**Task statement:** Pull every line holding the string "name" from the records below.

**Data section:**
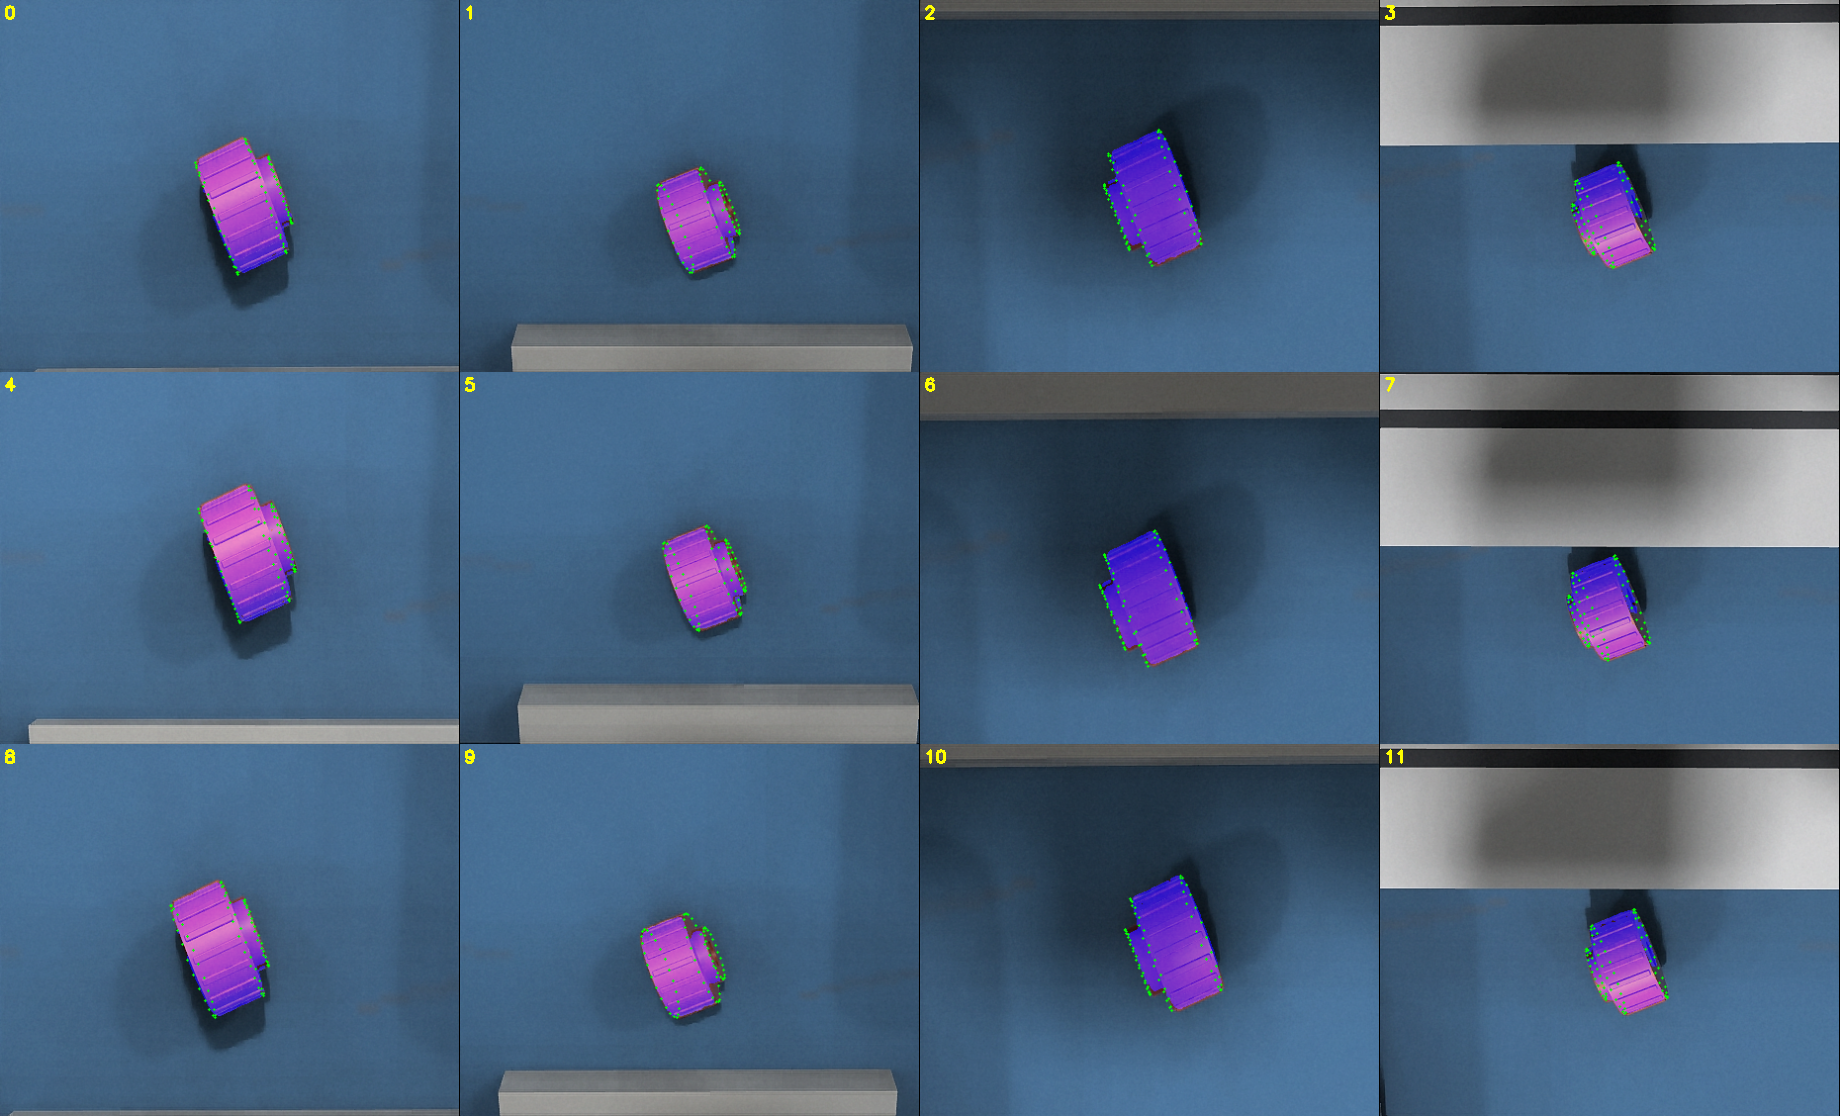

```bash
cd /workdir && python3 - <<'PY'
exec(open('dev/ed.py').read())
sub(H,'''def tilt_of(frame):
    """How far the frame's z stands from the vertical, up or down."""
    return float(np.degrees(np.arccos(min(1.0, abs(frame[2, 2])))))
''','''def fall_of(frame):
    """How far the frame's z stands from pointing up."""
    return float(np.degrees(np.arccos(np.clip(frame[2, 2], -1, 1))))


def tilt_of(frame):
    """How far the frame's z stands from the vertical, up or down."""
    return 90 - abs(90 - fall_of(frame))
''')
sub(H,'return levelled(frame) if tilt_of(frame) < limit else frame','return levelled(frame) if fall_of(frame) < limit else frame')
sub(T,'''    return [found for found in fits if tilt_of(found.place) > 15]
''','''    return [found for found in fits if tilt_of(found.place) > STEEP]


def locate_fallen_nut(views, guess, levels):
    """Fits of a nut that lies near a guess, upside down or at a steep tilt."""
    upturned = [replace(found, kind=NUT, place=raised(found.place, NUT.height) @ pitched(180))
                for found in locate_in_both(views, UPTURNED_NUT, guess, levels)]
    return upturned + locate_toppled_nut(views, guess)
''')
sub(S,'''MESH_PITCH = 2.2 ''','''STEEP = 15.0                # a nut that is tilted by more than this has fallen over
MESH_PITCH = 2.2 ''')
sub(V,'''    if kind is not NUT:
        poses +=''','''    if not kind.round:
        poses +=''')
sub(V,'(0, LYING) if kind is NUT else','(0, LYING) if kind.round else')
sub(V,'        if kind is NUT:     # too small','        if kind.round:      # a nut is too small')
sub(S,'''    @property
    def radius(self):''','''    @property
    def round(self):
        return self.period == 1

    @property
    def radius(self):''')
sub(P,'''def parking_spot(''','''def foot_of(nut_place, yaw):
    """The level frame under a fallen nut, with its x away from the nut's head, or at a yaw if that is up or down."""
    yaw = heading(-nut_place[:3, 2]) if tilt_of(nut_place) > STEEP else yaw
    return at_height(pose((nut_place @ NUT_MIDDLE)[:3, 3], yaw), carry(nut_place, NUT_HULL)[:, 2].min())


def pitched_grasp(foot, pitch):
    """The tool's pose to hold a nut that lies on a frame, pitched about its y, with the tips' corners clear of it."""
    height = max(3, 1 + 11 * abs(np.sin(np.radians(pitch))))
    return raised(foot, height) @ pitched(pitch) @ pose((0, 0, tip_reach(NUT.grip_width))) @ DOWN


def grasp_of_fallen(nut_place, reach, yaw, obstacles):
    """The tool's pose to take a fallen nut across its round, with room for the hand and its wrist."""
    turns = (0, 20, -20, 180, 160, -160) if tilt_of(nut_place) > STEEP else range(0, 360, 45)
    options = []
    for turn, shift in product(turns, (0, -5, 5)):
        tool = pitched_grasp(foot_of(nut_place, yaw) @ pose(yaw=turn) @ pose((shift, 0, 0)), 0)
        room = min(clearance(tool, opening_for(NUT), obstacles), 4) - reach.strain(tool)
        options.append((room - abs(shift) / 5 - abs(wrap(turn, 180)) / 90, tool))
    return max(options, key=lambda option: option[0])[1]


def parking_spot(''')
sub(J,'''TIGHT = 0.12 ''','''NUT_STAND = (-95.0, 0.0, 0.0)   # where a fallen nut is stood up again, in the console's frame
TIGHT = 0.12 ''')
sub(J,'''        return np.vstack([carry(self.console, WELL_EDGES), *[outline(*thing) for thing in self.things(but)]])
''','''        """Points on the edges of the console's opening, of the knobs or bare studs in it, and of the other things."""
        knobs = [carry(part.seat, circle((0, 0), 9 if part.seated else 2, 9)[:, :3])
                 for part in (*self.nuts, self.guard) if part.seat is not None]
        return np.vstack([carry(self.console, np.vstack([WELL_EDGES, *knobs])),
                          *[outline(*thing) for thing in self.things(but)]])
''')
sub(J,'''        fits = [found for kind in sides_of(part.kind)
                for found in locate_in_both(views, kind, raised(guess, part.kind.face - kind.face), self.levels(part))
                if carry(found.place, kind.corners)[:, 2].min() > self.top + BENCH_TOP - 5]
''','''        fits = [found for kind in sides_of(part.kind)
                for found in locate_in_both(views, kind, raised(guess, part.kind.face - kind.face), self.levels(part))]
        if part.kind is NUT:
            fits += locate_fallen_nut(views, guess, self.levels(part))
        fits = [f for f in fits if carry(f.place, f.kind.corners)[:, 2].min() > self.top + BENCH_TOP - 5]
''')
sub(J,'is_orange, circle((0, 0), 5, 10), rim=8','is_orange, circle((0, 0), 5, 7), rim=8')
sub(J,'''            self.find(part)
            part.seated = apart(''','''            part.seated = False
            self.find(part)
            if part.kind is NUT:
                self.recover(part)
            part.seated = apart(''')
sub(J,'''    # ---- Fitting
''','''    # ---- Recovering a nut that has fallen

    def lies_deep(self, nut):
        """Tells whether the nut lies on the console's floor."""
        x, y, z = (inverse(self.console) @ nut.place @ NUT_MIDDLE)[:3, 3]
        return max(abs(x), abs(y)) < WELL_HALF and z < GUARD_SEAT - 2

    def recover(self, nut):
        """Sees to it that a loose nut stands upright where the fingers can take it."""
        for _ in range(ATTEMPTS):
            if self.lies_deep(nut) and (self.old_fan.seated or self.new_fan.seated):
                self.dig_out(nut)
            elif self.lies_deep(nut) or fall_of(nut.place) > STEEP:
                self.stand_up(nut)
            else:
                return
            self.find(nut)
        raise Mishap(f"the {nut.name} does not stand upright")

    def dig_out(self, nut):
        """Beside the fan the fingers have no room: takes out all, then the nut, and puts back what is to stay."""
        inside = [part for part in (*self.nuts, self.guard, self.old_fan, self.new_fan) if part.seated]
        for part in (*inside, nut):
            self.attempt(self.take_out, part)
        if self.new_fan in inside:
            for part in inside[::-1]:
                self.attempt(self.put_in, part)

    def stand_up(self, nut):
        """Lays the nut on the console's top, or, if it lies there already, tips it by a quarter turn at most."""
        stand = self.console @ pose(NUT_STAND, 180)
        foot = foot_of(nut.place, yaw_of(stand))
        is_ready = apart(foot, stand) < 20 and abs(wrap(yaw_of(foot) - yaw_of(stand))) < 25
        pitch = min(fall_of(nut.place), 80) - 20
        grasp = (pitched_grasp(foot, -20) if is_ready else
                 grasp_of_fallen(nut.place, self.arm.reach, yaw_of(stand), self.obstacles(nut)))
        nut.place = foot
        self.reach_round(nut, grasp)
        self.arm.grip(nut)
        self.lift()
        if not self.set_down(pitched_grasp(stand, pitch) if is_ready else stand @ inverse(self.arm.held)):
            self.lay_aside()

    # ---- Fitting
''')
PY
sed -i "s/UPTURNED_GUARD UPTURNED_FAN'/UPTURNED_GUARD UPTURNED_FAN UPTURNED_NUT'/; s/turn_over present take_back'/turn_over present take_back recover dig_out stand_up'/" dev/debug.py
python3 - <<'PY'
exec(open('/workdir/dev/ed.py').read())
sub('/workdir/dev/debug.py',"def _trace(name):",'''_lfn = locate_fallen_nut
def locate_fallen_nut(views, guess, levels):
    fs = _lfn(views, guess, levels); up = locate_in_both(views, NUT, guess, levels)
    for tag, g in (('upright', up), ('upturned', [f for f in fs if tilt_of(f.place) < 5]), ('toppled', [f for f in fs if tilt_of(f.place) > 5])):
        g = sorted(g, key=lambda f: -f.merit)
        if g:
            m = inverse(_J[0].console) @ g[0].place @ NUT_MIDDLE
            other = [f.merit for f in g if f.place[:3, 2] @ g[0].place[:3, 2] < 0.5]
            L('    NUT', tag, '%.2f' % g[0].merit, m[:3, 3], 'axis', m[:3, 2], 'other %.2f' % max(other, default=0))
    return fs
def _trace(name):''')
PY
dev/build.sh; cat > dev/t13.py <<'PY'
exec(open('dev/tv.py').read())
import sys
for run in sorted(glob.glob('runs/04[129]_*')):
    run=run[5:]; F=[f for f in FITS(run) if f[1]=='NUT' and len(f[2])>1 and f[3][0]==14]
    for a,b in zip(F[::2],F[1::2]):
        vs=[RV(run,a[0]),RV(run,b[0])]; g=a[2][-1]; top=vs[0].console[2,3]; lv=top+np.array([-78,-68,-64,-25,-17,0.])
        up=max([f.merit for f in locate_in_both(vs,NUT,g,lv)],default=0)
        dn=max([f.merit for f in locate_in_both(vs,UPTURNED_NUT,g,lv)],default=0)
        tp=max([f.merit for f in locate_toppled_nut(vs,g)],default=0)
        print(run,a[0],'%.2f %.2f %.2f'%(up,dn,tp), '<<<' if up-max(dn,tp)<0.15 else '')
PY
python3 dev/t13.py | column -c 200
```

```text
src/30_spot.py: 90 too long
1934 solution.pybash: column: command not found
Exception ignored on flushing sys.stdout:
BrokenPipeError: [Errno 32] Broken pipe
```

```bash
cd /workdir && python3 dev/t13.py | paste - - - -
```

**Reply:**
        raise Mishap(f"the {nut.name} does not stand upright")
sub('/workdir/dev/debug.py',"def _trace(name):",'''_lfn = locate_fallen_nut
def _trace(name):''')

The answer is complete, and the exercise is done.